Doc Martin

Fear Not Drowning

Ultramundane.com

YOU'LL DANCE TO ANYTHING...

2000-04-11

I feel like every few entries I talk about some horrible affliction that's making my every moment on the planet a torturous, grueling physical nightmare. I will, therefore, mention only that my hangnail only hurts when I use the space bar.

Lest you think I'm a hypochondriac or something.

Actually, my HMO sent a book last year of the American Medical Association Guide to Your Family's Symptoms. I read its list of symptoms and associated medical advice like a Chinese food menu, picking one from this column, one from this column. "Intestinal gas! I get intestinal gas! Must be ulcerative colitis! I have a stiff neck, dislike bright light and am confused and sleepy! I've got...[consults chart]...Meningitis!"

People like me shouldn't have access to this sort of material. This is how cases of Munchausen's disease start.

* * *

I don't know if anyone really should read the angsty portion of what I started last week, so you get this meta-entry about it. I had a minor panic attack over my job, over a comment someone made to my boss about projects my group -- and often me in particular -- that are late. I took it way too personally, when it was mostly an emotional statement instead of one based in fact. I think I was a little too tired, also.

It doesn't help that technology stocks are doing poorly right now. Since that's the indicator everyone uses to determine what a company is worth. And well, work occupies such a big portion of my life.

I should be working right now. Brought work home with me. I don't feel like it, though. So I won't.

The Boyfriend consented to come with me to see All About My Mother, which won the Oscar for Best Foreign Film. He enjoyed it. I enjoyed it. I actually teared up, which probably wasn't too hard given the week previous.

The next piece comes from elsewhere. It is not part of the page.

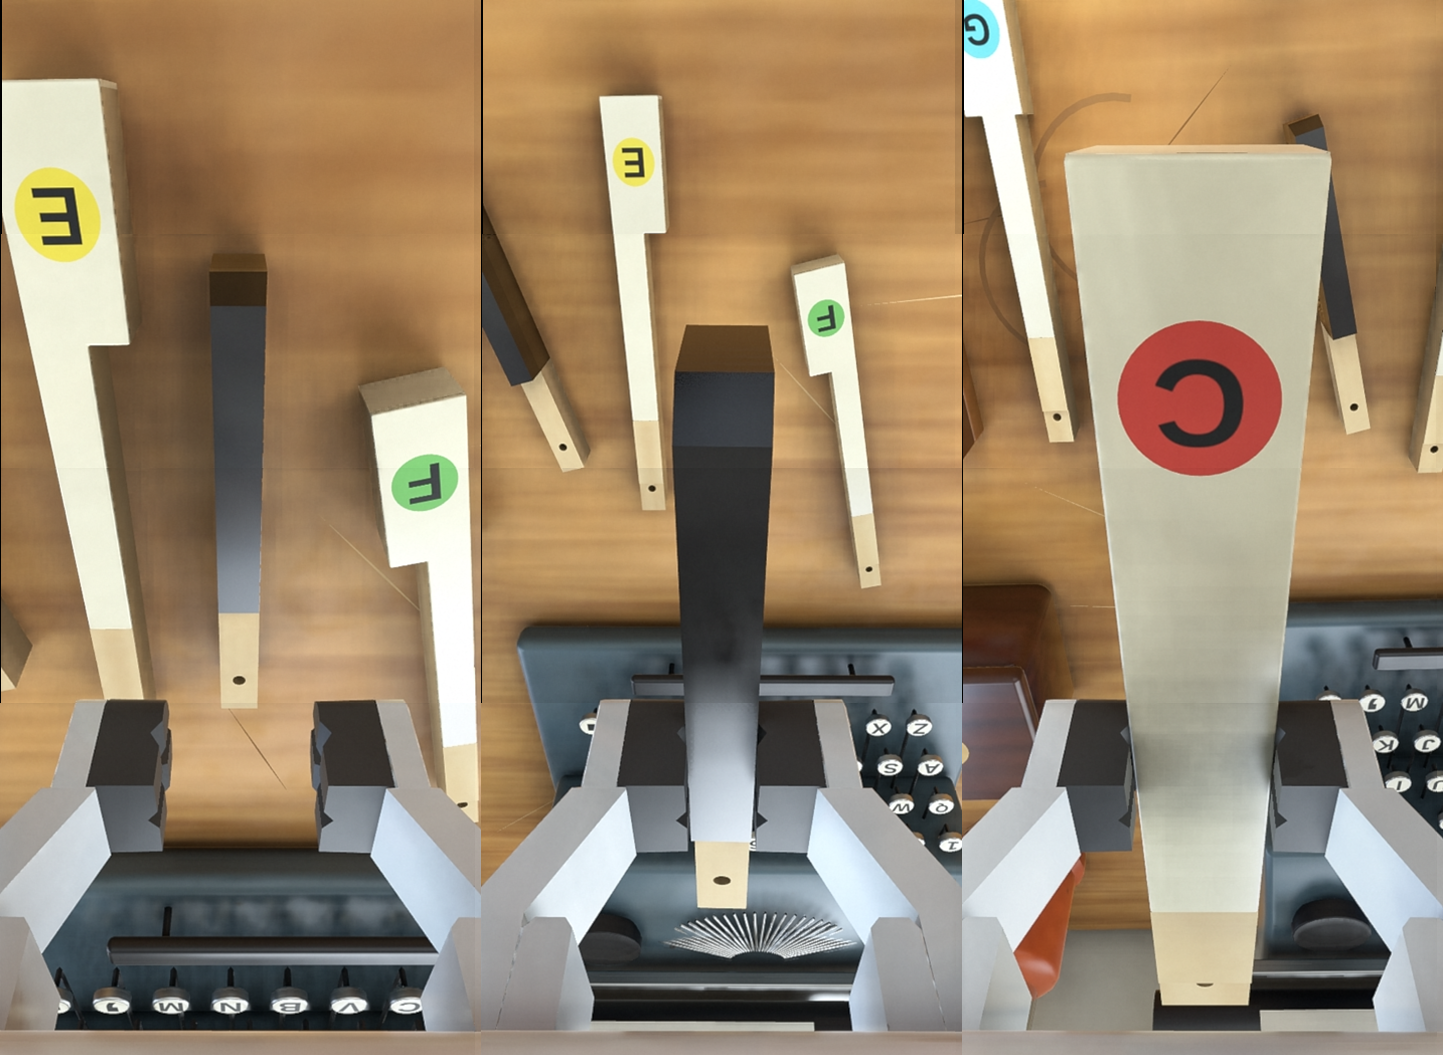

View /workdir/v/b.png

I've been a fan of Pedro Aldomovar's films since I saw Women on the Verge of a Nervous Breakdown. Have you seen the movie? Yes? Did I mention yet that I actually made a gaspacho last month? My recipe, however, left out the barbituates. Would have been better with them. I wasn't really happy with the way it came out -- I cheated and used canned tomatoes. Bleah. Ruined.

Though my Grautin Dauphinois turned out quite extraordinarily well, if I do say so myself.

I had the worst sandwich ever at the conformity cafe today. Not only did I get onions on it -- and I despise raw onions on sandwiches -- but the avocado was mostly a large, hard plastic-like lump in the middle of both halves of the sandwich. I couldn't bite through, it was so hard. I feel better whining about it, but incredibly spoiled at the same time. It's a sandwich, Casey, lighten up.

I've been following quite a few weblogs the past few weeks. It's strange (like Diaryland is strange to me sometimes) that these people know each other and have interpersonal relationships online. I barely maintain the few real-world relationships I have. Even with a public diary, I feel like I'm an incredibly private person. And I'm certainly not as outgoing as I once was.

I envy people who can weblog/write every day. I have no follow-through when I try to do that. And do the daily bloggers/pitaists/diarists have lives and jobs too? Because I've never managed to balance them correctly. I might try a different way of logging. More details if I ever actually do it.

I'm really approaching a meta-entry here. But I really enjoy reading blogs and diaries. I'm a little sad that some of my favorites aren't updating, some purposefully, some just because they faded away.

Speaking of which, I'm fading. Time to go to bed -- before I fall asleep at the keyboard. So I'll end the ramble here.